Il videoclip è un fenomeno comunicativo che rappresenta diversi linguaggi e forme espressive; a partire dalla metà degli anni’70 è diventato un genere audiovisivo autonomo con una capacità espressiva flessibile.
La natura musicale del videoclip ha coinvolto particolarmente i giovani e ha anche influenzato la nascita di un canale televisivo quale MTV.
I luoghi di incontro tra i giovani e i propri idoli non sono più solo sul piccolo schermo, ma soprattutto in Internet.

I generi di videoclip


Le distinzioni in generi si muovono in due direzioni: 
- la prima che cerca di recuperare l’aspetto diacronico ossia il odo in cui le produzioni dei videoclip si sono caratterizzate nel corso degli anni; 
- la seconda è orientata verso il piano dei contenuti.
Peverini individua quattro fasi articolate sulle strategie testuali ed enunciative messe in atto dal videoclip per costruire l’immagine della “star”: 
- la “messa in scena” del corpo  che contraddistingue la nascita dei videoclip ed è condizionata dall’esigenza commerciale di rendere visibile e conoscibile il performer al pubblico; 
- la “manipolazione del corpo” dove il corpo della star è al centro di un processo di risemantizzazione che la rende icona; questo processo è reso più esplicito con l’uso di effetti speciali; 
- la “messa in scena della manipolazione del corpo”rappresenta la fase in cui il pubblico si confronta con tali manipolazioni rese ancora più visibili perché paradossalmente il videoclip risulta più credibile se la falsificazione è più esplicita;
- la “messa in scena dei simulacri del corpo” in cui la star fisicamente irraggiungibile per il pubblico è parzialmente sostituita da un feticcio in grado di colmare la distanza; I video pop sfruttano queste valenze sociali usando feticci, vestiti, automobili, strumenti musicali, strumenti che rappresentano un mondo simbolico raggiungibile solo acquistando il CD.
Wolfe fa una classificazione relativa al contenuto distinguendo tra:
“performance clip” dove viene messo in scena l’happening dell’artista;
“concept video” dove i video sono caratterizzati dalla costruzione di una breve storia.
Lynch propone una classificazione articolata in “performance clip”; “narrative clip” e “antinarrative clip”.

L’enunciazione audiovisiva


Metz considera l’audiovisivo come un linguaggio pluricodico che sfrutta cioè vari codici e secondo Metz il testo audiovisivo è un “sistema” costituito sulla base di una rete di scelte tra diversi codici disponibili per creare significati coerenti.
Nella costruzione del testo ha un ruolo strategico la nozione di “enunciazione” e le strategie enunciative poste dai diversi generi audiovisivi, infatti uno degli aspetti più interessanti del videoclip sono le strategie enunciative impiegate per la costruzione testuale esaltando grazie al montaggio una dimensione autoriflessiva.
Un dibattito negli ultimi anni ha portato a far prevalere soprattutto grazie al semiologo Greimas un interesse per l’enunciazione intesa come “fatto”, mentre l’altro filone intendeva l’enunciazione come “processo”.
Si è assistito così allo sviluppo di una teoria dell’enunciazione concepita come fissazione, all’interno di un testo della concretizzazione e attualizzazione semiotica degli elementi responsabili del prodursi dell’atto comunicativo.
Metz al contrario afferma che l’enunciazione è completamente impersonale e non parla di soggetto enunciatore ed enunciatario, ma di “foyer” o fonte dell’enunciazione e di “cyble” o destinazione e enunciativa.

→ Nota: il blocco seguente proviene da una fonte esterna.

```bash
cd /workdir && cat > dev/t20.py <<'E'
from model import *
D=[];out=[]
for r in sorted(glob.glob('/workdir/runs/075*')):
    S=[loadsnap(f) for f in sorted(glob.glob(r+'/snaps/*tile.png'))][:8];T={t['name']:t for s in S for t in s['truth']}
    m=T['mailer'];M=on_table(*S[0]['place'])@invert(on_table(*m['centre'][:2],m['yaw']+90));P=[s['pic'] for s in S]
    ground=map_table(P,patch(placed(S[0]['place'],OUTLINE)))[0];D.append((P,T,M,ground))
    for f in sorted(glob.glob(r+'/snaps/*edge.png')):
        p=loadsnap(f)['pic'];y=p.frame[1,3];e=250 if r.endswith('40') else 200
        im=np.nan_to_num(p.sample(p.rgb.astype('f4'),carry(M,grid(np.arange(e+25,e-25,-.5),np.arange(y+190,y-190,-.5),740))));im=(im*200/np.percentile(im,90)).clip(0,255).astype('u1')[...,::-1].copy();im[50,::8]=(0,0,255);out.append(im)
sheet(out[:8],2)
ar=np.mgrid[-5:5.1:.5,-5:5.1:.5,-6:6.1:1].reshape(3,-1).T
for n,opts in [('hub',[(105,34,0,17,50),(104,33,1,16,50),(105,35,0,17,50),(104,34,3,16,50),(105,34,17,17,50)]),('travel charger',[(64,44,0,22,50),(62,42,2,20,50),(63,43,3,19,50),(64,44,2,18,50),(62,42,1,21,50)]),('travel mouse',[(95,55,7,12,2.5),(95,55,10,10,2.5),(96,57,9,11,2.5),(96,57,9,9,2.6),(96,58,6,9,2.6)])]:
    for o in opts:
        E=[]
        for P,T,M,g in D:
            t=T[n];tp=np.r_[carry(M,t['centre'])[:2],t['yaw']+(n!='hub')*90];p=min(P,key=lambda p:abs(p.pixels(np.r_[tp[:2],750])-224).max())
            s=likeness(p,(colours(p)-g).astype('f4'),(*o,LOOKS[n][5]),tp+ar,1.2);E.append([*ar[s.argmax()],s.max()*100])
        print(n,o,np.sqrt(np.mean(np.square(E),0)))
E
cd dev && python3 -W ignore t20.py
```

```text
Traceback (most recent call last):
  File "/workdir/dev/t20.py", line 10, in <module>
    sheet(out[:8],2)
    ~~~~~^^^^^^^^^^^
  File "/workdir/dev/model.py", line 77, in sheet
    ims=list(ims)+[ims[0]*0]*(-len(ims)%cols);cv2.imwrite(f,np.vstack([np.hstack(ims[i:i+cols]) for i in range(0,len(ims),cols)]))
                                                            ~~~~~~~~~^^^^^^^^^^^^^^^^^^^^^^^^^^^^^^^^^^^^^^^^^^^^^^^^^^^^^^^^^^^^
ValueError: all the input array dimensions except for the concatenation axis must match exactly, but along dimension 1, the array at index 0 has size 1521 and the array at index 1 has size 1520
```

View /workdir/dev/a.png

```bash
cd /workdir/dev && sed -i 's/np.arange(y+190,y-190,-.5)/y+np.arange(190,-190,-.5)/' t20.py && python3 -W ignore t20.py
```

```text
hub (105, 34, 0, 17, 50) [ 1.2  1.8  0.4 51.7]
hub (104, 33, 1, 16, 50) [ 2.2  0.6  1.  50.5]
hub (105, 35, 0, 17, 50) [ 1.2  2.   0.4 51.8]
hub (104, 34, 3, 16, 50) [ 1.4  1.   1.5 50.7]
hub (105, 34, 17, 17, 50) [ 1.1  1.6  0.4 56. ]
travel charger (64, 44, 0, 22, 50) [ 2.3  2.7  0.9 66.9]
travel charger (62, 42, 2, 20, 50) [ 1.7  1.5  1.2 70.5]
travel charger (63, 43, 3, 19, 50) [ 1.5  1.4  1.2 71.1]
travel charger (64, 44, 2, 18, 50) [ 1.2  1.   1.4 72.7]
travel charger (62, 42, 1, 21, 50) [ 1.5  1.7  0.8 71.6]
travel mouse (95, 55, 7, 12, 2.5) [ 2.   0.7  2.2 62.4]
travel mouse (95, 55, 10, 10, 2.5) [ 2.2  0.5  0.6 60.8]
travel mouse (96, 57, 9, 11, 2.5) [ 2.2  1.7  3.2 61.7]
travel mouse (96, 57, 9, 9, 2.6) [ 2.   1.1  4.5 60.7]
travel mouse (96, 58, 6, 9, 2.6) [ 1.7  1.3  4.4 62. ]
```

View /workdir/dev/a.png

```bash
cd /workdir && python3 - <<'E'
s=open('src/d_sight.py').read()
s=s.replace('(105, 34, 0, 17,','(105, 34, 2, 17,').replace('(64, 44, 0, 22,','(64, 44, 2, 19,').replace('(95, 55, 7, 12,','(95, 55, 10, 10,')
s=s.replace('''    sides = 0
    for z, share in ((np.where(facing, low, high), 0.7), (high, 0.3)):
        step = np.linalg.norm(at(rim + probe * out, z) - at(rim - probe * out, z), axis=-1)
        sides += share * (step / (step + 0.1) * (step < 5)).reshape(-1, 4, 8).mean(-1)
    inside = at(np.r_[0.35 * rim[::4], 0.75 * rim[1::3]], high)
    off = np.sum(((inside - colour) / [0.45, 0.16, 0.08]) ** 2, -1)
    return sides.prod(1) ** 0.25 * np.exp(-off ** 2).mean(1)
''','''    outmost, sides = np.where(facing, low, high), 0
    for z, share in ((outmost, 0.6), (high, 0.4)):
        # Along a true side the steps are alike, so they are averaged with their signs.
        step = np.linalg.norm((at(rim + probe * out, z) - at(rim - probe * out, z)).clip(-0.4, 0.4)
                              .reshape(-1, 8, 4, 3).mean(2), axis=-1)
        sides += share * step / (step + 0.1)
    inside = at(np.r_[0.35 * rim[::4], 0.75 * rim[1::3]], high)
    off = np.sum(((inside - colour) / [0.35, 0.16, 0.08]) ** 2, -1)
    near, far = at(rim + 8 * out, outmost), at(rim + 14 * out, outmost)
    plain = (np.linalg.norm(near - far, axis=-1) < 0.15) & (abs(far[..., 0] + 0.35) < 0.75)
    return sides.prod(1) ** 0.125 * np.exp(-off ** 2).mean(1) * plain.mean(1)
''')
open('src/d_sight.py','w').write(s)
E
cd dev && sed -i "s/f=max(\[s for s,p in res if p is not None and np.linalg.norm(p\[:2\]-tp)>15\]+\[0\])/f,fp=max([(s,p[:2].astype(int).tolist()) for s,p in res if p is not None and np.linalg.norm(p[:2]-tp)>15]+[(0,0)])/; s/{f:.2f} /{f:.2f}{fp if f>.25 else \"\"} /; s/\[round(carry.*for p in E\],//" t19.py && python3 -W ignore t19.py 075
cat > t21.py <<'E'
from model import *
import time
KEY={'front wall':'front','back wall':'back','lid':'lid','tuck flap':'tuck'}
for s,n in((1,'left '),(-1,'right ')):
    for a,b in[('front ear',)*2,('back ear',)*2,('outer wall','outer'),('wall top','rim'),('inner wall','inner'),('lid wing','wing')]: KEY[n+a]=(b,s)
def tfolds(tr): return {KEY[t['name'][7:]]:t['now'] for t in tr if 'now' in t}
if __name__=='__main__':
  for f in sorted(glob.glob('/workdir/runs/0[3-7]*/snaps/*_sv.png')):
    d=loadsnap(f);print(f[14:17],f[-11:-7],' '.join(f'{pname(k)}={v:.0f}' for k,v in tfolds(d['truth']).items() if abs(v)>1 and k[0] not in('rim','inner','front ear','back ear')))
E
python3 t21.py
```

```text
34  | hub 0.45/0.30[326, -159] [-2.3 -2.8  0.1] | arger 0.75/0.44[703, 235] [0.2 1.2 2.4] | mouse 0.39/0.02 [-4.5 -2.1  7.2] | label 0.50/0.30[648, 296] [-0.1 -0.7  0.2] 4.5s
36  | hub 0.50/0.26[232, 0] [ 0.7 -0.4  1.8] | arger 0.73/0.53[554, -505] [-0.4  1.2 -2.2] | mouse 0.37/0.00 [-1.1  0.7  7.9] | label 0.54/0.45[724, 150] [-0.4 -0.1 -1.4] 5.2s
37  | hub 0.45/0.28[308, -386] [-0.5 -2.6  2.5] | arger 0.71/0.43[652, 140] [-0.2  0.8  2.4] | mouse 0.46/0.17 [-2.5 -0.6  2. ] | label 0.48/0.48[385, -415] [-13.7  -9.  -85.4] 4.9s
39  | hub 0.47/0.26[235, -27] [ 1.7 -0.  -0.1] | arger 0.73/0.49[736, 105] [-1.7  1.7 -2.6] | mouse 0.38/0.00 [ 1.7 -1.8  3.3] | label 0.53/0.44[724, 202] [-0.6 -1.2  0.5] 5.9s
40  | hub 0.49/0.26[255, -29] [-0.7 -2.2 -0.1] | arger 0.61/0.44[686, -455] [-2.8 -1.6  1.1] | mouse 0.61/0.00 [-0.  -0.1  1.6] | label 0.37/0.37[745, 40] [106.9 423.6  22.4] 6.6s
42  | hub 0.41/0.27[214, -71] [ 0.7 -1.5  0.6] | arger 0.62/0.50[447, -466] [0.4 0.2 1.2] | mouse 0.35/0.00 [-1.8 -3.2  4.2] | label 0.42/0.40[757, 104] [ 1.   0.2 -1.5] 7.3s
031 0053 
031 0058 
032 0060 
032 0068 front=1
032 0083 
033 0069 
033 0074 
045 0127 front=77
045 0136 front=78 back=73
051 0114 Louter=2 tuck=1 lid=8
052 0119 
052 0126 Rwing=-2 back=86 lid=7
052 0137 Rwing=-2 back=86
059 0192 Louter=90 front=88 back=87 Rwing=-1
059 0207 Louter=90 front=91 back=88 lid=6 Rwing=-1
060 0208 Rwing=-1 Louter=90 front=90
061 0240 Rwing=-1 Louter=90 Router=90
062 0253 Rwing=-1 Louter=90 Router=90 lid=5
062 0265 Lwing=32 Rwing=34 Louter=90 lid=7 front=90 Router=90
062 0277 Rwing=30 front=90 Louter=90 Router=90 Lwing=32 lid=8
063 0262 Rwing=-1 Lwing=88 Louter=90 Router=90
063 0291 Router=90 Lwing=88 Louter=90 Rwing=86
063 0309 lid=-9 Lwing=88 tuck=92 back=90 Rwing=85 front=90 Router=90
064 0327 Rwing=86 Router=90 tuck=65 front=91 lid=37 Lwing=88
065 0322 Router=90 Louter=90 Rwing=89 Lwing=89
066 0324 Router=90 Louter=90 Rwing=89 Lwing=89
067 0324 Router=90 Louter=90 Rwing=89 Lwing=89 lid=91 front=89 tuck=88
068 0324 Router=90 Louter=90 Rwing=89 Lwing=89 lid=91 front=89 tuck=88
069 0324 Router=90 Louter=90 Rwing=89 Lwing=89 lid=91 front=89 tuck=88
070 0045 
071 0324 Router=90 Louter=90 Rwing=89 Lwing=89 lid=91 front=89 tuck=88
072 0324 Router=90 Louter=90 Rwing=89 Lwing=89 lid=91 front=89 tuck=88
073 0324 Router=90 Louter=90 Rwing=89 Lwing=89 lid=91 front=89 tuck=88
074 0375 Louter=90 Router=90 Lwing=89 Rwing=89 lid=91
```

Secondo l’autore infatti l’enunciazione audiovisiva non può avvalersi di meccanismi tipici dell’enunciazione verbale come l’apparato deittico.
Egli elenca undici grandi classi enunciazionali di procedimenti specificamente filmici che rinviano al modo in cui il film “piega su se stesso” ed evidenzia i dispositivi che l’organizzano come testo coerente. In questo caso l’enunciazione visiva sembra riflessiva in quanto ci informa sulle dinamiche del suo prodursi.
Il videoclip esaspera tutti i procedimenti filmici ridimensionando l’efficacia descrittiva di qualsiasi organizzazione delle forme narrative audiovisive ed esaltando la natura autoriflessiva dell’enunciazione enunciata.
Il videoclip anche per la sua breve durata può accostare immagini lontane senza rispettare i principi formali di coerenza narrativa, occupandosi di coinvolgere lo spettatore attraverso il ritmo del montaggio; ciò non può accadere invece per il film che si basa su un sistema narrativo formale.
I principi formati su cui si basa il videoclip non narrativo non sono legati dall’articolazione spazio-temporale, ma sono costituiti dal raggruppamento di immagini e quindi è fondamentale il montaggio spesso scandito dalla partitura musicale, si compone in ellissi temporali, ripetizioni, “overlapping editing” ( particolare effetto di montaggio in cui la parte finale dell’azione rappresentata in un’inquadratura viene nuovamente mostrata in quella successiva) accelerazioni e slow motion. In questa forma di comunicazione il montaggio non è nascosto, ma esaltato. (clip vuol dire appunto ritagliare).

Format e palinsesti      


Nel primo trentennio la televisione italiana perseguiva il triplice fine di “informare, educare, intrattenere” 
Negli anni 80 il passaggio dalla paleo televisione alla neotelevisione ha portato al rinnovamento di linguaggi, generi e formati e la mission della televisione cambia anche in relazione alla concorrenza.

Com’è fatto un format?


Il termine “format” è utilizzato nel lessico televisivo in tre accezioni: come copione o modello di programma, come la durata di un programma televisivo e la dimensione dell’immagine sullo schermo.
Il copione del programma televisivo è articolato intorno al concept che è la descrizione su carta dell’idea originale e degli elementi strutturali del programma.
Oltre al concept un format prevede informazioni tecniche per la riproduzione e l’adattamenti come i software (sigle grafiche computerizzate), il fottage (estratto del programma) e la Bible che definisce il contesto del programma ossia il tipo di conduttore, la fascia oraria, l’audience che il programma si propone di raggiungere.
Un format non è necessariamente subito messo in onda, spesso il “paper format” viene registrato in attesa della commercializzazione.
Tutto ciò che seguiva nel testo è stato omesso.